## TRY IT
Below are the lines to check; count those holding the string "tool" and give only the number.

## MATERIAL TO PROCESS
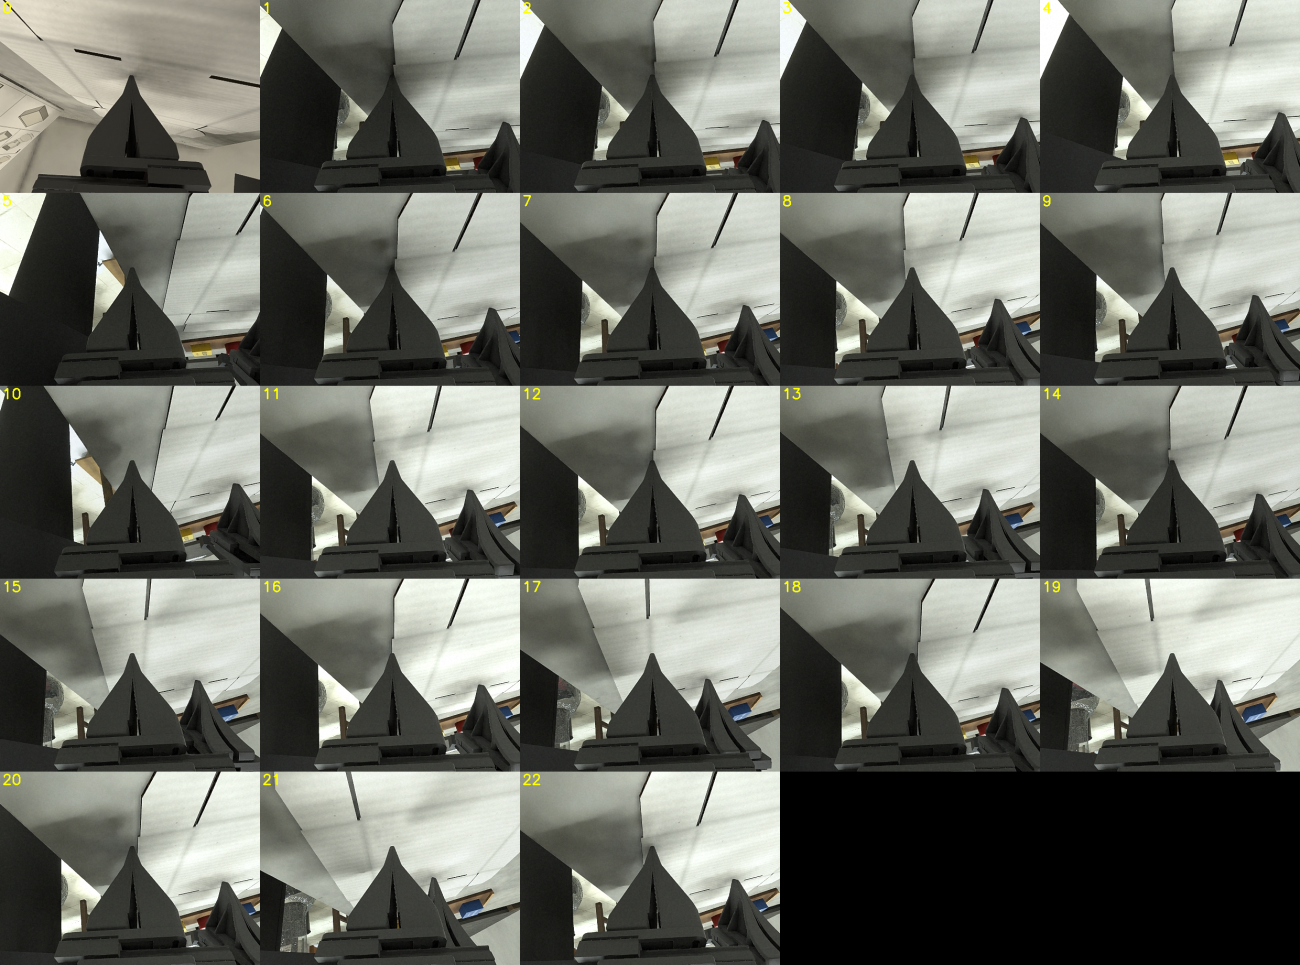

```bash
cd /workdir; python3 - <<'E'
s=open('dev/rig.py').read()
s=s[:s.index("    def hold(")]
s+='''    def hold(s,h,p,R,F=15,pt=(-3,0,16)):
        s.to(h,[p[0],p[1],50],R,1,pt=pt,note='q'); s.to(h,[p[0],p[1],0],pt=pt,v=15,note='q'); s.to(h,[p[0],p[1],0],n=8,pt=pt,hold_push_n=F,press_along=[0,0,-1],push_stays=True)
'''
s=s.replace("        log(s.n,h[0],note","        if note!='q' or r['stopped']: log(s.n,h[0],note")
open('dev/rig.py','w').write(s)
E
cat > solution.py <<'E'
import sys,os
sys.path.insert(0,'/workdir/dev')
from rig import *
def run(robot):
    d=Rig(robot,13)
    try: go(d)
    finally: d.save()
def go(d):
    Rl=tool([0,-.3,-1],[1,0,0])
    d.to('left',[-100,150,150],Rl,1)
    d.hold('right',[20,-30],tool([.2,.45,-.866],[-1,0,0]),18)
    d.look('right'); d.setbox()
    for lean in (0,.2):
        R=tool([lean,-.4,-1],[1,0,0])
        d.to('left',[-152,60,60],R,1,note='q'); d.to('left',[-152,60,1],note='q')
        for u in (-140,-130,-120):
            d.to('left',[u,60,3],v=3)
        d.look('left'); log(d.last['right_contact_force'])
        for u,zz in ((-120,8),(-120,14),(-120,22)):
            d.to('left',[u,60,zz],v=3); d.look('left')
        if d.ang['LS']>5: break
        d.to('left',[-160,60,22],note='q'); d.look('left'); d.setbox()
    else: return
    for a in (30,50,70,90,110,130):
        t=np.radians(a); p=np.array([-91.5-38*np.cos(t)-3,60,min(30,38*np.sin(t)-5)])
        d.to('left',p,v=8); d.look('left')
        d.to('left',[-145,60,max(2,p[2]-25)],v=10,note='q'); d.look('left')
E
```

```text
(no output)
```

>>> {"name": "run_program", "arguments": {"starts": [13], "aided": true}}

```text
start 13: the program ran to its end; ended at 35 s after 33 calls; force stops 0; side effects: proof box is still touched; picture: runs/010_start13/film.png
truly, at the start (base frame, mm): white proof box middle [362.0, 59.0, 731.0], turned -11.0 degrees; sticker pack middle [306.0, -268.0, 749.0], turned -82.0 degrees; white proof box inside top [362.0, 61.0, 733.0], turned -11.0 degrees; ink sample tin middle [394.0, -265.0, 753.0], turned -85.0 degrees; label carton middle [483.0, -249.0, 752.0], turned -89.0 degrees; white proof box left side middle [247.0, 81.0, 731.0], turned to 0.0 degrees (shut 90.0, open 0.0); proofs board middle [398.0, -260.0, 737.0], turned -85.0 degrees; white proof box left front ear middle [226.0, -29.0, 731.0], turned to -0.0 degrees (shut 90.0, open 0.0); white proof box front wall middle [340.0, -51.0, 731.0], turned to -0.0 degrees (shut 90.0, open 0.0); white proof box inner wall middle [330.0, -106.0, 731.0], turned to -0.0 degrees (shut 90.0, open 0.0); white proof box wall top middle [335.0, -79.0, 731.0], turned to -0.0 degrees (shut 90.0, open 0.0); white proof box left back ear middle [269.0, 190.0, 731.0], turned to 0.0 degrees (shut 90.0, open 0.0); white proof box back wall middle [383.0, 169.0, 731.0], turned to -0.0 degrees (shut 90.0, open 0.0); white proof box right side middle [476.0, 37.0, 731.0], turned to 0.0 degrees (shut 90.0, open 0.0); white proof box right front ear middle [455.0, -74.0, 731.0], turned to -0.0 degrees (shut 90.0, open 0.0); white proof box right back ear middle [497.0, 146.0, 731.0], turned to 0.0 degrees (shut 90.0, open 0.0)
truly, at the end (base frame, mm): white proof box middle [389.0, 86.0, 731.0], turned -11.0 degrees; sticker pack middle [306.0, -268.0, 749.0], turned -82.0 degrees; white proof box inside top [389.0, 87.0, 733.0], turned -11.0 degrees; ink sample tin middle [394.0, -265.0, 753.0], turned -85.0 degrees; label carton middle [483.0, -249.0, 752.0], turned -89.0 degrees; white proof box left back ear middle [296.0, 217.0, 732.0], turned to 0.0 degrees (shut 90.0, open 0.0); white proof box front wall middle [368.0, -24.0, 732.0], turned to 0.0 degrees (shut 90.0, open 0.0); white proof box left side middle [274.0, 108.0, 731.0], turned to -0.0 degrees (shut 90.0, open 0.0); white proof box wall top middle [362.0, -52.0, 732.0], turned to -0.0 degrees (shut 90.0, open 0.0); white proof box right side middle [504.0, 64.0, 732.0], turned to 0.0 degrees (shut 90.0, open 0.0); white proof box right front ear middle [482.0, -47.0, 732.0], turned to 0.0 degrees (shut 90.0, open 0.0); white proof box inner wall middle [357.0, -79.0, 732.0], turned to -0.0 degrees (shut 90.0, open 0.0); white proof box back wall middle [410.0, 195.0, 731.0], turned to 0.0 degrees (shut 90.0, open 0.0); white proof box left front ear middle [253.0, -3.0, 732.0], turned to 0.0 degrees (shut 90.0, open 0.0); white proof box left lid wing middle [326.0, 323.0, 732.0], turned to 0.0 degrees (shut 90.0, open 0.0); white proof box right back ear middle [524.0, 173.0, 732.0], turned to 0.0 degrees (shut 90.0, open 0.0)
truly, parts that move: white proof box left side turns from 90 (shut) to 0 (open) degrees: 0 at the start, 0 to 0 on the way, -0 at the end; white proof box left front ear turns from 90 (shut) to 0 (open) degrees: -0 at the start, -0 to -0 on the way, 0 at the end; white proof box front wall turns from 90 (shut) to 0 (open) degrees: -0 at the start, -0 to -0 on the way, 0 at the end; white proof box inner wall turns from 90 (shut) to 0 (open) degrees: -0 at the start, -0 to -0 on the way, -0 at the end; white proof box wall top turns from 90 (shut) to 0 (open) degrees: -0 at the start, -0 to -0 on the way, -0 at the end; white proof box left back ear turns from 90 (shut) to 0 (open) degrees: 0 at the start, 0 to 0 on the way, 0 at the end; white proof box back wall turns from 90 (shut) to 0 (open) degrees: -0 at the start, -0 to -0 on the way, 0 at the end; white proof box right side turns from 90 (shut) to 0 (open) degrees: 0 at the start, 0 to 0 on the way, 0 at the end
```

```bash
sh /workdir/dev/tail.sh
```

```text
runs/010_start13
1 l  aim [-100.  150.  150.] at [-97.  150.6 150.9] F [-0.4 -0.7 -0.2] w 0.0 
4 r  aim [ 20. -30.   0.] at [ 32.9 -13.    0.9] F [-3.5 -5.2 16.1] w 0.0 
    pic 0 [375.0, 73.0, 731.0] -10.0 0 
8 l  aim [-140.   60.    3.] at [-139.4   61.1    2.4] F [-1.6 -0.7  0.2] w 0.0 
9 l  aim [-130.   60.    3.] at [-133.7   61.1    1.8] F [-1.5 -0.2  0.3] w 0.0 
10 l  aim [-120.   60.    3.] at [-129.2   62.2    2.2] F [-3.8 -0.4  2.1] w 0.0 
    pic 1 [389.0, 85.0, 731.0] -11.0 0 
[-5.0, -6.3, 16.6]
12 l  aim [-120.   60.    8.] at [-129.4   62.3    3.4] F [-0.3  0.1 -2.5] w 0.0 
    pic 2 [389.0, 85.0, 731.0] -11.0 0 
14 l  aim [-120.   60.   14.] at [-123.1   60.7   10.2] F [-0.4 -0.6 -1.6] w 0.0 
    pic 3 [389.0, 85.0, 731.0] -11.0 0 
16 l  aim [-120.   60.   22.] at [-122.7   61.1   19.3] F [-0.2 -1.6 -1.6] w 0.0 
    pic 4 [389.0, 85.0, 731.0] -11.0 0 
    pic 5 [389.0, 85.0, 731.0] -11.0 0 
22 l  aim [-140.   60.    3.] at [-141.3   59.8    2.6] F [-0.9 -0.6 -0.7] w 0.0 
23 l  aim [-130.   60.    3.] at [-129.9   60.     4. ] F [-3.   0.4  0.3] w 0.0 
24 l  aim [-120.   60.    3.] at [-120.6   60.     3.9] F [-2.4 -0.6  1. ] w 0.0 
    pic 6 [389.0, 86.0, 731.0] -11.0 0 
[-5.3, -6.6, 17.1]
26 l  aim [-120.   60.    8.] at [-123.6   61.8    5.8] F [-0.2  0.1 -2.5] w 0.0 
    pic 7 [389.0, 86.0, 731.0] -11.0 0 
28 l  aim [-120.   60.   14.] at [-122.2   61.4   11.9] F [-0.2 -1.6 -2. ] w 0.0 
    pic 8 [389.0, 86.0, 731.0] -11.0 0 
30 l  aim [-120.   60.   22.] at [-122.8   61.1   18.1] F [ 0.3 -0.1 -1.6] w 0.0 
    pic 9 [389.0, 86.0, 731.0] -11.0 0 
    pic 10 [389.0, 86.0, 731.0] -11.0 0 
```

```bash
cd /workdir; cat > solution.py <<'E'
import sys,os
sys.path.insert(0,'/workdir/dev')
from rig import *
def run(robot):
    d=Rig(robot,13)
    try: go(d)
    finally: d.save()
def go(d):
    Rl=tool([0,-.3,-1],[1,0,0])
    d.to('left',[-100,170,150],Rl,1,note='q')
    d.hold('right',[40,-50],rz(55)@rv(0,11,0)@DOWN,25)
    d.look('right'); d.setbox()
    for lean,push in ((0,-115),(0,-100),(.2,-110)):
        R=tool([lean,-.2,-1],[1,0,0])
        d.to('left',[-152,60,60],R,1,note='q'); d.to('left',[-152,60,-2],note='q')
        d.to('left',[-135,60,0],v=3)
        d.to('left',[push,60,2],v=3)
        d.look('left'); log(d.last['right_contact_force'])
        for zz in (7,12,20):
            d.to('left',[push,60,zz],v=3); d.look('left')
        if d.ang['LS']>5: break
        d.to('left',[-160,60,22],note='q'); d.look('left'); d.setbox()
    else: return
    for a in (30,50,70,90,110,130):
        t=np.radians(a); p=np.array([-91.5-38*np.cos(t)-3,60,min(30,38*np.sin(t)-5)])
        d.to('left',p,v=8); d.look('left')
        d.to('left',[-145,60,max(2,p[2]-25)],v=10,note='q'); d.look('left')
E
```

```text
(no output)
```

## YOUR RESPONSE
5